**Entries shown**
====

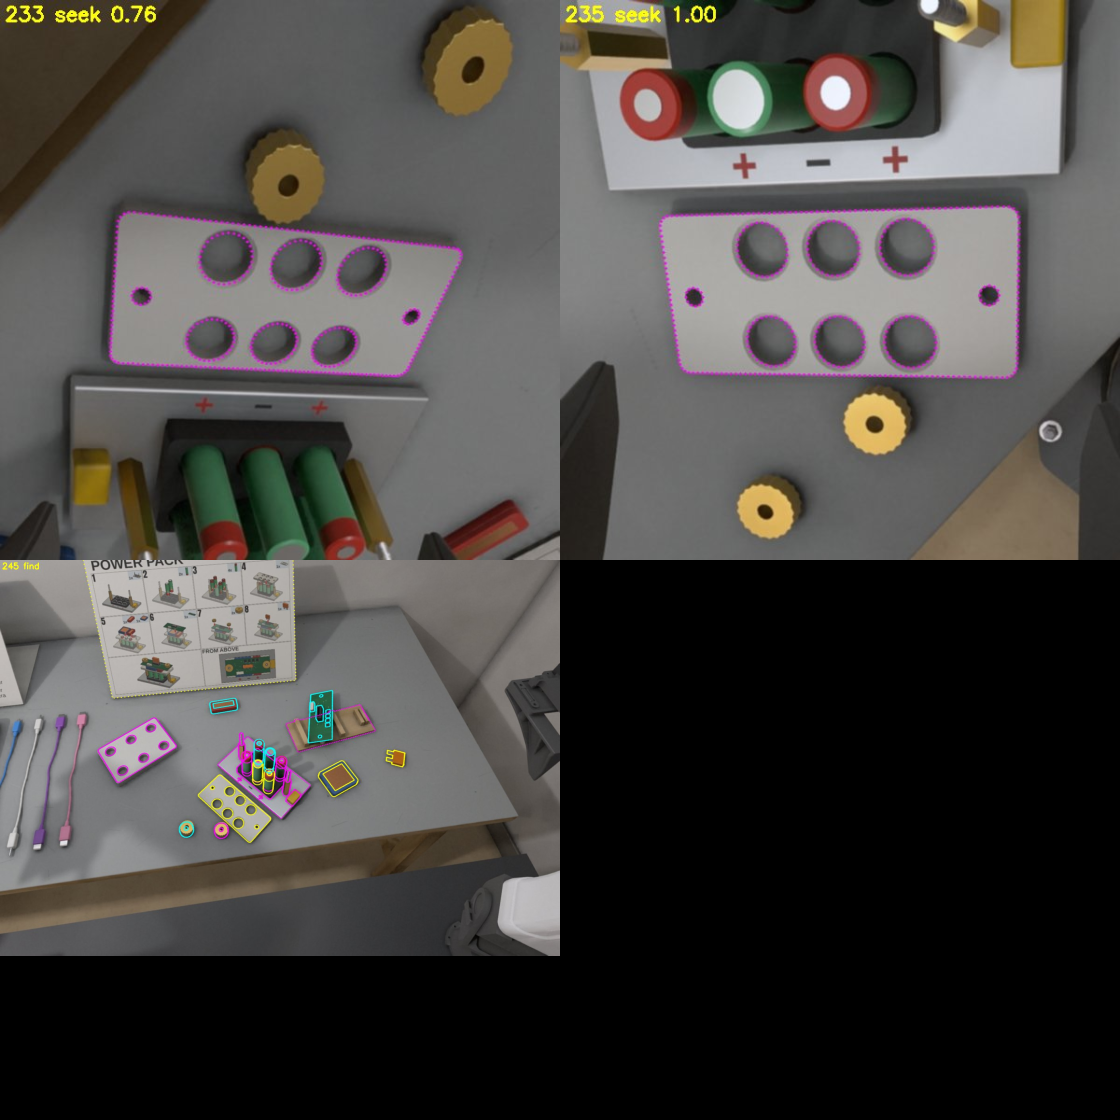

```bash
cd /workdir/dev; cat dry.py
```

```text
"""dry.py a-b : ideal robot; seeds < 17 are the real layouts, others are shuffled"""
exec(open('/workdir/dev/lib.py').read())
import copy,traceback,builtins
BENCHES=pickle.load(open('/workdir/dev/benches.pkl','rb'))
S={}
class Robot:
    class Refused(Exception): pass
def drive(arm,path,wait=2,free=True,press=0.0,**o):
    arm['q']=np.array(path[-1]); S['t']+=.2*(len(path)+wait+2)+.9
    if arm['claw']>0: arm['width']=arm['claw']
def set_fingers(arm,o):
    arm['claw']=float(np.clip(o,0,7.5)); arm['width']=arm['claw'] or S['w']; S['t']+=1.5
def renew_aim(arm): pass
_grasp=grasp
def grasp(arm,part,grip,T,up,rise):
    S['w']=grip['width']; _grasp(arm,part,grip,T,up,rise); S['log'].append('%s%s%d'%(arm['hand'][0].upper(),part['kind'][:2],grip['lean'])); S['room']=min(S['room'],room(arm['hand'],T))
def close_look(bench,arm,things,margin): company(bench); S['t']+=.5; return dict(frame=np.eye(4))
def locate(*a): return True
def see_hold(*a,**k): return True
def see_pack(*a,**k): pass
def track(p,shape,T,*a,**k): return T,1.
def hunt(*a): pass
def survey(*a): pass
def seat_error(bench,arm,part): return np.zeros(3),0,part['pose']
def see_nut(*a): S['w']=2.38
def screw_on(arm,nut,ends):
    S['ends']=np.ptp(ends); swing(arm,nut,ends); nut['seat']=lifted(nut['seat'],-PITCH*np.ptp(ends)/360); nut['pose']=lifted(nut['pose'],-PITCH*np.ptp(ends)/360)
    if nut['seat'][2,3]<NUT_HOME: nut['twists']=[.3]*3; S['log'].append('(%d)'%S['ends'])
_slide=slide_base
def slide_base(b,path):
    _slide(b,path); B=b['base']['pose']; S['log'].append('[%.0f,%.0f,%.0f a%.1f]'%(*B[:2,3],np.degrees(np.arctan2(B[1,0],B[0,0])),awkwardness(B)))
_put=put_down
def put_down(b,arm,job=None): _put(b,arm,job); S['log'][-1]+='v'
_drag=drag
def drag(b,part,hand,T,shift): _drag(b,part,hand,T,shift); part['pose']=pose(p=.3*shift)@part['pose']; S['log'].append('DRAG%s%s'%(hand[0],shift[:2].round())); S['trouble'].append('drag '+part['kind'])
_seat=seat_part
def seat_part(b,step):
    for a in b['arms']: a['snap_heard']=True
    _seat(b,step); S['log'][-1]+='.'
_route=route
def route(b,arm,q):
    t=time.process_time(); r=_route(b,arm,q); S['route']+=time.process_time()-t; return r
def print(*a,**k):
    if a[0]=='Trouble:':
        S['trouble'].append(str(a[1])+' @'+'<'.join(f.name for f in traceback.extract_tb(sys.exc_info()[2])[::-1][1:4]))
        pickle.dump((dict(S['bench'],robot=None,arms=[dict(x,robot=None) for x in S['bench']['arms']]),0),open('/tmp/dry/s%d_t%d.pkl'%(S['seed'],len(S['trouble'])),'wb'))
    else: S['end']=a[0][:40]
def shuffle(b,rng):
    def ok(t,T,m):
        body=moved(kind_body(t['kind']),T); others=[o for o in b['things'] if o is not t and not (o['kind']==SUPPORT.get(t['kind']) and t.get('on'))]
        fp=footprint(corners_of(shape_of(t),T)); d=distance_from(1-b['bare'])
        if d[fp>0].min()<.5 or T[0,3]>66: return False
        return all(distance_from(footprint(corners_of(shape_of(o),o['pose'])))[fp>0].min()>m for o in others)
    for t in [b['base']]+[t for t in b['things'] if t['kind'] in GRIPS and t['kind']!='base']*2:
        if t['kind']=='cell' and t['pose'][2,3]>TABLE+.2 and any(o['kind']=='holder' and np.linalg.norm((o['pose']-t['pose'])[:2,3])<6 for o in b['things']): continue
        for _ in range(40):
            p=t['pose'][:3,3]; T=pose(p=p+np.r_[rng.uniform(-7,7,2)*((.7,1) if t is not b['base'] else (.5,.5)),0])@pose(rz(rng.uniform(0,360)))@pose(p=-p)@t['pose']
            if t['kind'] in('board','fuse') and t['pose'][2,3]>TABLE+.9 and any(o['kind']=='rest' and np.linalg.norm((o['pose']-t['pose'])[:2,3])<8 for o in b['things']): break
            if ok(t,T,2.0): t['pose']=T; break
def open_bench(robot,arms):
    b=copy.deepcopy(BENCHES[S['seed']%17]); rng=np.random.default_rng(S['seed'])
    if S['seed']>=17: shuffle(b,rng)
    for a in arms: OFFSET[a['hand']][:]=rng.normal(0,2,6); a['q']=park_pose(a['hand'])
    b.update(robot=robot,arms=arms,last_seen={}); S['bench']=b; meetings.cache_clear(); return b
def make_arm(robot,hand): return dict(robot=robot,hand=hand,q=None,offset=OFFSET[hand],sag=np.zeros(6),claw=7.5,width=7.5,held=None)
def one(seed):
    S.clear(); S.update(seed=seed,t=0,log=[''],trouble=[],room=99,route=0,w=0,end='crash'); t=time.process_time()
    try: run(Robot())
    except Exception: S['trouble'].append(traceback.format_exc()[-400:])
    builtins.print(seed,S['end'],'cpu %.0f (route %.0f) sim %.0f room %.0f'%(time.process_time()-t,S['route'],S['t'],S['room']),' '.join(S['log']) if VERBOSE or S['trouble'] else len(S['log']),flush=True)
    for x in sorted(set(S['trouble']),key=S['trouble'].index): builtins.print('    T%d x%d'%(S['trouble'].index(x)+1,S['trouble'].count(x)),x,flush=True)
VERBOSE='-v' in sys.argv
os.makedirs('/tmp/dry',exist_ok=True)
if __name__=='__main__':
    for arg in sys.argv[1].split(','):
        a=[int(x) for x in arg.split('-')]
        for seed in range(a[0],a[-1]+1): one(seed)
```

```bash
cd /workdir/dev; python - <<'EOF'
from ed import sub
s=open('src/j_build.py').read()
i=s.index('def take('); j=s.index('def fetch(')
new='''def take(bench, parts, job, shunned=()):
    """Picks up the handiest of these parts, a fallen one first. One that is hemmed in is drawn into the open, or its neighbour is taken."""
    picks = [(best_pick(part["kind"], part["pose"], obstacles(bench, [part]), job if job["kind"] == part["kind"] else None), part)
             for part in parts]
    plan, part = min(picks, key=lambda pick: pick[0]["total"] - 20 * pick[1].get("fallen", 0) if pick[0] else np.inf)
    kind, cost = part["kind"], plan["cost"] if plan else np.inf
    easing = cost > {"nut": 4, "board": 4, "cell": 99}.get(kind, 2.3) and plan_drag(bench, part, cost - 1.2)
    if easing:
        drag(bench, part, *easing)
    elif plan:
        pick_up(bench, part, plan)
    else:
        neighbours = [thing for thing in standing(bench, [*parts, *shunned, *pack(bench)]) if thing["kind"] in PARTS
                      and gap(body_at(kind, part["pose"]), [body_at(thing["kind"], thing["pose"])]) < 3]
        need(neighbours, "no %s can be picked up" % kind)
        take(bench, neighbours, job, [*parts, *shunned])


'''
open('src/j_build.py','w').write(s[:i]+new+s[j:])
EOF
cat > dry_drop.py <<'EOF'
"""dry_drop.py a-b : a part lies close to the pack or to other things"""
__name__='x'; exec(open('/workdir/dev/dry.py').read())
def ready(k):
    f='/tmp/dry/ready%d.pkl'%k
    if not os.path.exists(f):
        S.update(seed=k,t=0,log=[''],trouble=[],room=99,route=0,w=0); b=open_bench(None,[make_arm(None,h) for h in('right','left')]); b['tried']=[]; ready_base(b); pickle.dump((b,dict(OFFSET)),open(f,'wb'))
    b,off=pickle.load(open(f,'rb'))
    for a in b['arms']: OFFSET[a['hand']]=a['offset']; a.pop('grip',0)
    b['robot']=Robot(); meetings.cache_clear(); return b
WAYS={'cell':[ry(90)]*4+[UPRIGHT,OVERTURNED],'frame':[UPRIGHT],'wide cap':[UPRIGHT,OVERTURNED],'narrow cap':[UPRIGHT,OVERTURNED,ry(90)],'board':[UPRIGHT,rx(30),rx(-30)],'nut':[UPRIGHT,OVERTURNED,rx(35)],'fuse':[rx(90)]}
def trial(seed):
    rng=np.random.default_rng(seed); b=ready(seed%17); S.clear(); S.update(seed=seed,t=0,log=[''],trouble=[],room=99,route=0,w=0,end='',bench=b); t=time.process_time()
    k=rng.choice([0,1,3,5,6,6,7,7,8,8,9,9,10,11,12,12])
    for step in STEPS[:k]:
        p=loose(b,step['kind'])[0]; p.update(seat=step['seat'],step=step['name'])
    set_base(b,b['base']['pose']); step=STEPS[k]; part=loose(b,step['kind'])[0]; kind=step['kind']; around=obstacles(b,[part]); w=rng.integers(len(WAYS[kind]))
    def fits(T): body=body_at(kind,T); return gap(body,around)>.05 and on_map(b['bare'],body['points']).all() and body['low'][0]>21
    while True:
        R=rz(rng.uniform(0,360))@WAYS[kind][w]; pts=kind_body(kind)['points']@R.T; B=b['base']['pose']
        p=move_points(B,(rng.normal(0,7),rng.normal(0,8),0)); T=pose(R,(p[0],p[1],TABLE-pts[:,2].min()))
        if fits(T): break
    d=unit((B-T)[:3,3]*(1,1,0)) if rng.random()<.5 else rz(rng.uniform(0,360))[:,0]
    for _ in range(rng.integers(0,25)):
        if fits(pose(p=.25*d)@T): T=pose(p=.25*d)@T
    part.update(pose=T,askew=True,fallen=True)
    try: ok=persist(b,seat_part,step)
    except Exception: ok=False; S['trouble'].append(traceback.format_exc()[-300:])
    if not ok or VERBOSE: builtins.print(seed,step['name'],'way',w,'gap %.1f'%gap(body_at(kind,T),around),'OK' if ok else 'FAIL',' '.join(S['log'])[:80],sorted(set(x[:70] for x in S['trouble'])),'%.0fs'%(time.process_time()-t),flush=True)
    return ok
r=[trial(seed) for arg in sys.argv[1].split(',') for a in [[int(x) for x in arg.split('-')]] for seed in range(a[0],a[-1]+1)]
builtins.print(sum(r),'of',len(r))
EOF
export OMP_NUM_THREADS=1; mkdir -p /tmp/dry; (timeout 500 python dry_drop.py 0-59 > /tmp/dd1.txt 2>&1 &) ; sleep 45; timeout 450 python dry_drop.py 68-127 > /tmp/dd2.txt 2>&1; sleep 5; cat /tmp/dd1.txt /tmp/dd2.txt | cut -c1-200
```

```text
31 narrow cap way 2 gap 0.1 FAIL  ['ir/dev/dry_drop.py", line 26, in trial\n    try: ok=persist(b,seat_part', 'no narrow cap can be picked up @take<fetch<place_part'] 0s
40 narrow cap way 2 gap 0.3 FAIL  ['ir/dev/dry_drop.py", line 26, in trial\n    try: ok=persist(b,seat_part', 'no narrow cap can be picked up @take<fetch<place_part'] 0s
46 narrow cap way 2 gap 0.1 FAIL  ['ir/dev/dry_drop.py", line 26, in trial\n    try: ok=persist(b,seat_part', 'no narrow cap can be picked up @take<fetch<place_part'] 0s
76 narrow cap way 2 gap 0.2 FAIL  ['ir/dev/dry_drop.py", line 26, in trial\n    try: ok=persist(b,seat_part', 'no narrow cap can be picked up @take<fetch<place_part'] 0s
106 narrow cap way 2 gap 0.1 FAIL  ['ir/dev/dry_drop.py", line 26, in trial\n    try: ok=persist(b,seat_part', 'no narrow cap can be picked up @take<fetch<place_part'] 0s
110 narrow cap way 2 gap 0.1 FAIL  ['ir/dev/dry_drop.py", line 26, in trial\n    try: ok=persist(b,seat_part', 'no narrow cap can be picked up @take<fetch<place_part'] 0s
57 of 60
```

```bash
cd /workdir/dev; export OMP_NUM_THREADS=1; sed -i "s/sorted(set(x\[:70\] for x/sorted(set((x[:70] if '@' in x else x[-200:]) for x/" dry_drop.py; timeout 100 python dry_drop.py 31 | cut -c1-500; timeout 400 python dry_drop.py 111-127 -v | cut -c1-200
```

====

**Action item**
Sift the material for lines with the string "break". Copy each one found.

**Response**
            if t['kind'] in('board','fuse') and t['pose'][2,3]>TABLE+.9 and any(o['kind']=='rest' and np.linalg.norm((o['pose']-t['pose'])[:2,3])<8 for o in b['things']): break
            if ok(t,T,2.0): t['pose']=T; break
        if fits(T): break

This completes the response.